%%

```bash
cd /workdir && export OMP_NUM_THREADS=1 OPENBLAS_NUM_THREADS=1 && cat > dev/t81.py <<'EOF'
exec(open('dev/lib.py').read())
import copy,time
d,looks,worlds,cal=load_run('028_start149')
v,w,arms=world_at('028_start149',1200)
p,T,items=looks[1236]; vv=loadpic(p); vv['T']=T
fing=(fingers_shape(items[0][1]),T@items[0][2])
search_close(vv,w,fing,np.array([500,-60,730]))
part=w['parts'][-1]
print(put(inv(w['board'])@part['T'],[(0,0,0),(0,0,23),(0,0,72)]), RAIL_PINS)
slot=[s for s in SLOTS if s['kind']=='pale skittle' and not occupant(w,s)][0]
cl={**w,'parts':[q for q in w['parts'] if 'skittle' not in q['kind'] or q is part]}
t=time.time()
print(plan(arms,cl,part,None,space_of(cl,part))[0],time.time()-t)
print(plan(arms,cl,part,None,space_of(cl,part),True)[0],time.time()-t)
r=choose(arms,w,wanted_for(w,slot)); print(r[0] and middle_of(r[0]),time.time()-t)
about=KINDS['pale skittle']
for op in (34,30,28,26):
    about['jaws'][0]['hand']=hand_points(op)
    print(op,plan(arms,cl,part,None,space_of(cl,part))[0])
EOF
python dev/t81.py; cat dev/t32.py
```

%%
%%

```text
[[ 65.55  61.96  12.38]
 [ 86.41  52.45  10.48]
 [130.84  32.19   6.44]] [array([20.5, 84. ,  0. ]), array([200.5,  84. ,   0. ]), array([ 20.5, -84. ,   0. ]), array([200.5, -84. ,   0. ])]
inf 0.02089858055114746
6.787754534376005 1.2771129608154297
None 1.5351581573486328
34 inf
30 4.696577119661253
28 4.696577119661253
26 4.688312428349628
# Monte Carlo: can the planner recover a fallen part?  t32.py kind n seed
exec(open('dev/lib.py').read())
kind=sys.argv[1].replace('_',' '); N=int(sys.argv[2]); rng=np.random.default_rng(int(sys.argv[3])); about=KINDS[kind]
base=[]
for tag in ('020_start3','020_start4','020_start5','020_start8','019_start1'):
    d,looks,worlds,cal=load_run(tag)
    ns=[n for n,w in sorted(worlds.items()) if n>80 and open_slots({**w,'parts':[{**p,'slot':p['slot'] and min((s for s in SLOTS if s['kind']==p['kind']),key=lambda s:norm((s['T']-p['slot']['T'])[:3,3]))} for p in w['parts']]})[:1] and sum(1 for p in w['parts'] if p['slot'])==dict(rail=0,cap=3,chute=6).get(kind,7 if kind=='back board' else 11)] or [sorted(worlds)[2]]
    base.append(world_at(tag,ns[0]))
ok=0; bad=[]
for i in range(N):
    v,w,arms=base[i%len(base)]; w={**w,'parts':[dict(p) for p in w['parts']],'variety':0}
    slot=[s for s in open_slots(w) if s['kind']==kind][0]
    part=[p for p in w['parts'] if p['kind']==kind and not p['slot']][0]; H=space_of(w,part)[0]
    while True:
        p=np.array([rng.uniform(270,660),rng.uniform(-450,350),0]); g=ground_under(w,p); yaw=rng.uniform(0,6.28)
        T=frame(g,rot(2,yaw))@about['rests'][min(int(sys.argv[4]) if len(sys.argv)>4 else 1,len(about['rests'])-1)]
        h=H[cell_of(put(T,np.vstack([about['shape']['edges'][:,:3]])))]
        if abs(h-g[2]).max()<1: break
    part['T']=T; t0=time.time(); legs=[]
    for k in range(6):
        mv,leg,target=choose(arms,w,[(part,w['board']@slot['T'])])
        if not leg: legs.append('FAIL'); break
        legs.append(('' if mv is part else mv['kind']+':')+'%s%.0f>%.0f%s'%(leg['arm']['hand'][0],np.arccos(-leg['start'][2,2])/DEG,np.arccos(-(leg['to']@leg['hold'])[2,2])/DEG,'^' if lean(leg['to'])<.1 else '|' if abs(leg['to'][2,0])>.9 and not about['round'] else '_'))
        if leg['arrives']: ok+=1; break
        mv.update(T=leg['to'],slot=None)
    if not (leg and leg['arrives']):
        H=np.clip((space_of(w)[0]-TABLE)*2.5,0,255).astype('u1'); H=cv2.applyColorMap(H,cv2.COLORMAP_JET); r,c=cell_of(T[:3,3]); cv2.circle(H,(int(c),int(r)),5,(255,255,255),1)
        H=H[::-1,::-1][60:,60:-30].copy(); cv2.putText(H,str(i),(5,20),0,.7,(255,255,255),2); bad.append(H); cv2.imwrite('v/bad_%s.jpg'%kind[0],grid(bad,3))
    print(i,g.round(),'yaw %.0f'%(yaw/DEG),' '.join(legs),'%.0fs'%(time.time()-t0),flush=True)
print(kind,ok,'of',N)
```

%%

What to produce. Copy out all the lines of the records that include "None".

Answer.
print(plan(arms,cl,part,None,space_of(cl,part))[0],time.time()-t)
print(plan(arms,cl,part,None,space_of(cl,part),True)[0],time.time()-t)
    print(op,plan(arms,cl,part,None,space_of(cl,part))[0])
None 1.5351581573486328
        mv.update(T=leg['to'],slot=None)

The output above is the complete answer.